Valuation recovery: Property values have begun to stabilise and show positive growth in the first half of 2025, further validating the sector’s resilience and attractiveness. - Geopolitical tailwinds: The recent US-EU tariff agreement is expected to reduce uncertainty for European logistics occupiers and leasing activity is anticipated to pick up in the second half of the year.
- E-commerce growth: The European internet retail market grew 6% in 2024, with penetration rates reaching all-time highs. The UK remains a leader, with rates 2.1x higher than continental Europe, suggesting further upside potential for the region.
- Strategic asset selection: Location and quality are increasingly critical. Occupiers are prioritising buildings that enhance transportation efficiency, labour access, and supply chain resilience. Higher rents are justified when assets contribute to overall business performance, making sustainable, well-located portfolios a key focus.
Our investments support a sustainable transition while investing in high-quality assets.
We own bonds issued by logistics real estate operators such as Blackstone, Prologis, Logicor and Segro. These companies are committed to supporting a sustainable transition to a low-carbon economy:
- Blackstone Property Partners: Targets a 15% carbon reduction within three years of acquisition. 77% of its logistics portfolio has an EPC (Energy Performance Certificate) rating of C or higher, with 24% rated A+.
- Prologis European Logistics: Aims for carbon-neutral construction by 2025, full fleet electrification by 2030, and net zero by 2040 (including Scope 1, 2, and 3 emissions). Solar capacity has grown significantly, now nearing 150MW.
- Logicor: All new developments are expected to be BREEAM (Building Research Establishment Environmental Assessment Method) Excellent or Very Good. Currently, 50% of assets are rated EPC A–C, with a 34% reduction in carbon emissions, close to its 36% target by 2030.
- Segro: A market leader aiming to reduce carbon emissions by 42% by 2030, with 76% of its portfolio currently certified to green building standards, versus an industry average of 35.7%.
At the same time, these real estate investors are targeting high-quality assets in prime locations. We expect this dual focus on operational excellence and environmental responsibility to drive resilient performance and capture long-term demand growth.
Good credit quality and attractive valuations provide solid foundations for our logistics names.

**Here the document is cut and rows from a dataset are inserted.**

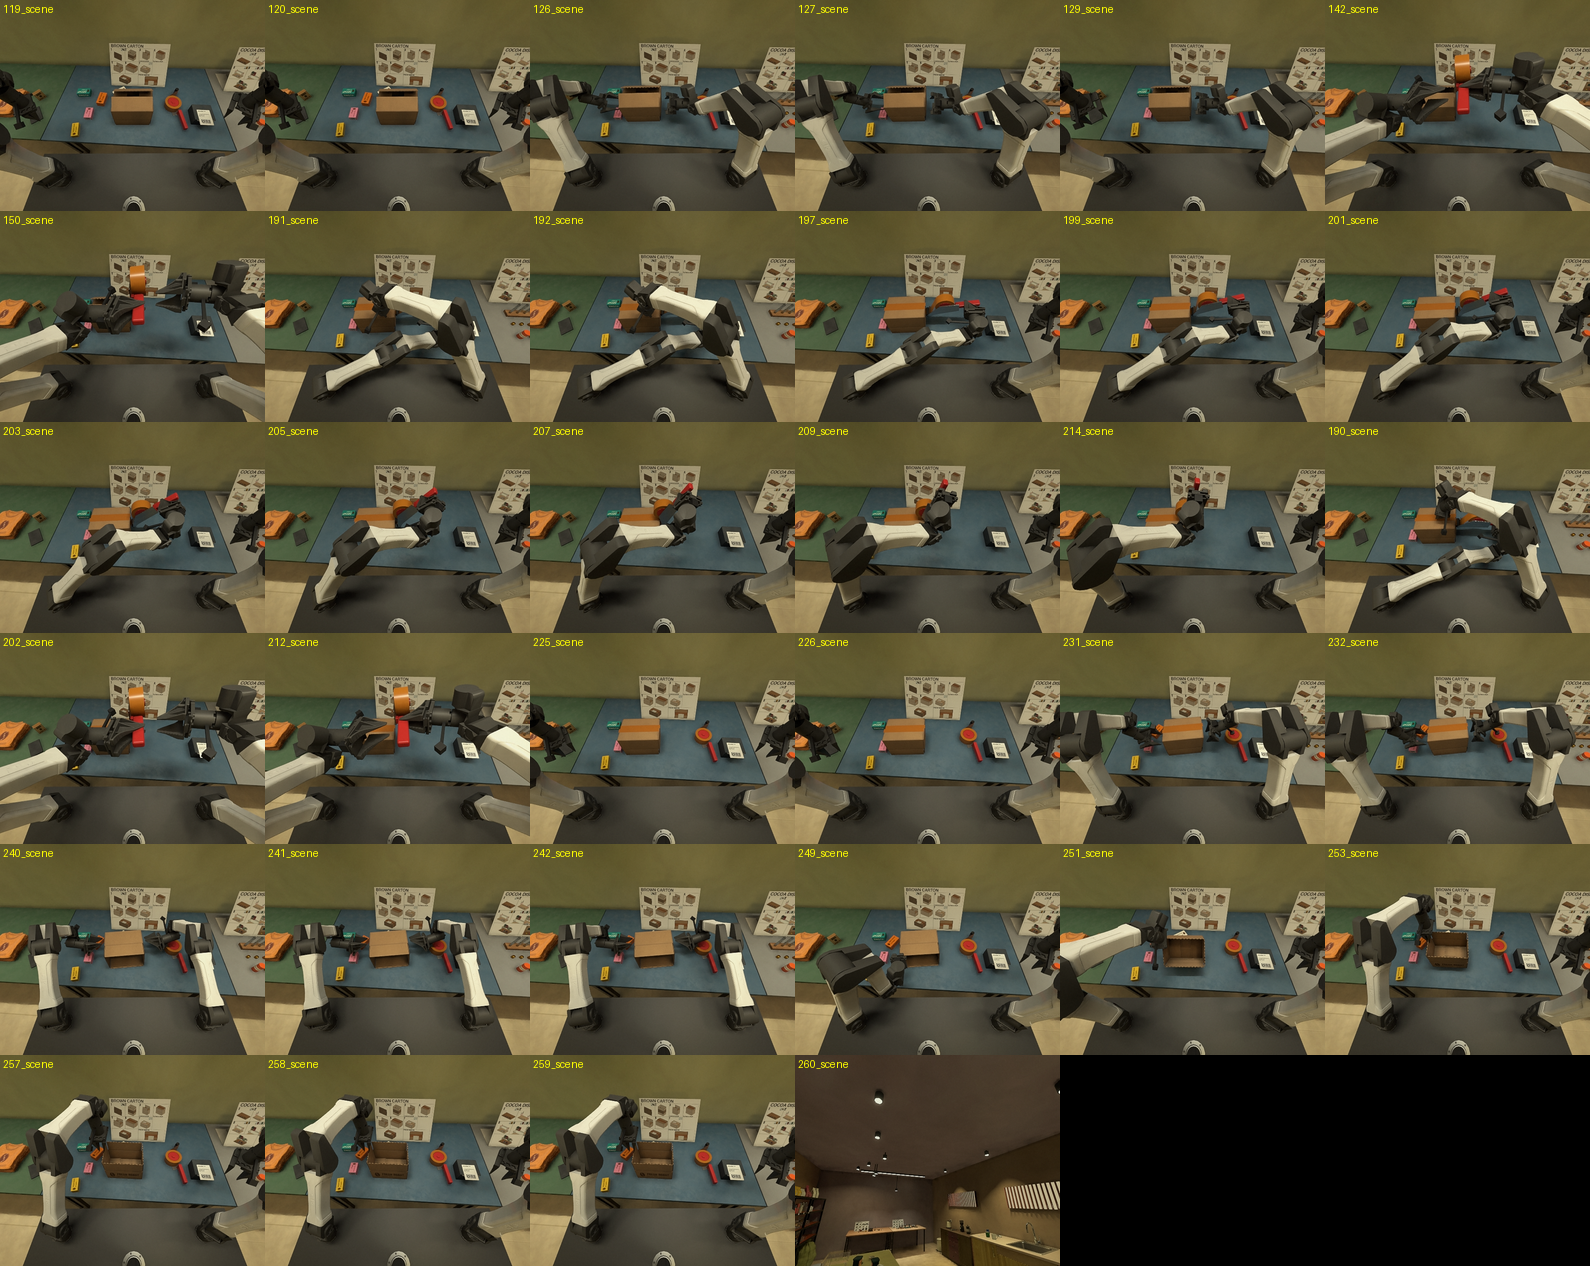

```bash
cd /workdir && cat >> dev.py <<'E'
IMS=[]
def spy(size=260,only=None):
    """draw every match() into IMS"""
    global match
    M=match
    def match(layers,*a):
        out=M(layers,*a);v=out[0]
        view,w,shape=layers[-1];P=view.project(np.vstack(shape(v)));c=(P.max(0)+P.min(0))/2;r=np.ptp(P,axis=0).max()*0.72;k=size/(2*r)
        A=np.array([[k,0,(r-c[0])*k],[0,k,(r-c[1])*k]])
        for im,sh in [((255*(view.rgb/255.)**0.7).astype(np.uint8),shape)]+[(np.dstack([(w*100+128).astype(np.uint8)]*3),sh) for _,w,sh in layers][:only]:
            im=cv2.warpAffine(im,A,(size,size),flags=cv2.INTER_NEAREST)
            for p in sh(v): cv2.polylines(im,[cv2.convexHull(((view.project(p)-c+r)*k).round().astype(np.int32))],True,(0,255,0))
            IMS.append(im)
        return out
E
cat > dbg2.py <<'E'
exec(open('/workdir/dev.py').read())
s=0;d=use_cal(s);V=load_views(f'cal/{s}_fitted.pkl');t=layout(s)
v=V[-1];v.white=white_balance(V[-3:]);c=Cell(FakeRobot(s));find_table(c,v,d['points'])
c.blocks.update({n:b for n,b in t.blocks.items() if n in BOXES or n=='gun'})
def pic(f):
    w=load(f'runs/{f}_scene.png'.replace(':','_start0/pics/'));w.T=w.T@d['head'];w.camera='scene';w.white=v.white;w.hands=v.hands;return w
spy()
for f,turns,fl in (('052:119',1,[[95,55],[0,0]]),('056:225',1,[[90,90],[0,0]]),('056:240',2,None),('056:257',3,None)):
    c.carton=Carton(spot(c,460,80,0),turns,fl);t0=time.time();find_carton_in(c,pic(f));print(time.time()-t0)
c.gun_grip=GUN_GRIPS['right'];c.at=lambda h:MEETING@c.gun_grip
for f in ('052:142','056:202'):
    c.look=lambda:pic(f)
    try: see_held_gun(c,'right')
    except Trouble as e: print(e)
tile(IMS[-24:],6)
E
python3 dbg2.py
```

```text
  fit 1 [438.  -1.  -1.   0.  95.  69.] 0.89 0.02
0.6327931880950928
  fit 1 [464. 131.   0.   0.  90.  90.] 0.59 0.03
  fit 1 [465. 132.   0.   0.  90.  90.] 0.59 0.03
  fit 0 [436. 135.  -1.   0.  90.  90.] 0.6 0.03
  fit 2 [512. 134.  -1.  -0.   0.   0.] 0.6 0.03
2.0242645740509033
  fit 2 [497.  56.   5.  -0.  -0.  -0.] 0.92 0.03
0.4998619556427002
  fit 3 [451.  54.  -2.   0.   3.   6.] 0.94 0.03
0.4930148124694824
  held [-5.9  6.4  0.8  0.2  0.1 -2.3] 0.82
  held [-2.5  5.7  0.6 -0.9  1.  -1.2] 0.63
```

We own bonds in logistics real estate groups with a diverse tenant mix, consistently high occupancy levels, and strong retention rates of approximately 80%. Despite the challenges posed by a higher interest rate environment, they have effectively managed their leverage, keeping loan-to-value ratios within target ranges, and have maintained a low average cost of debt. Although interest coverage ratios have somewhat softened due to rising financing costs, they remain within healthy levels, underscoring the resilience of these businesses.
These logistics names are also attractive from a valuation standpoint. While credit spreads on the broader European index and real estate sector have tightened significantly, logistics issuers continue to offer compelling spreads. Notably, some of our holdings, such as Blackstone and Logicor, offer among the highest spreads across European real estate fixed income securities. This relative value, combined with good fundamentals and sustainability credentials, reinforces our conviction to remain overweight logistics in our portfolios.
KEY RISKS
Past performance does not predict future returns. You may get back less than you originally invested.
We recommend this fund is held long term (minimum period of 5 years). We recommend that you hold this fund as part of a diversified portfolio of investments.
The Funds managed by the Sustainable Investment team:
- Are expected to conform to our social and environmental criteria.
- May hold overseas investments that may carry a higher currency risk. They are valued by reference to their local currency which may move up or down when compared to the currency of a Fund.
- May invest in smaller companies and may invest a small proportion (less than 10%) of the Fund in unlisted securities. There may be liquidity constraints in these securities from time to time, i.e. in certain circumstances, the fund may not be able to sell a position for full value or at all in the short term. This may affect performance and could cause the fund to defer or suspend redemptions of its shares. May invest in companies listed on the Alternative Investment Market (AIM) which is primarily for emerging or smaller companies. The rules are less demanding than those of the official List of the London Stock Exchange and therefore companies listed on AIM may carry a greater risk than a company with a full listing.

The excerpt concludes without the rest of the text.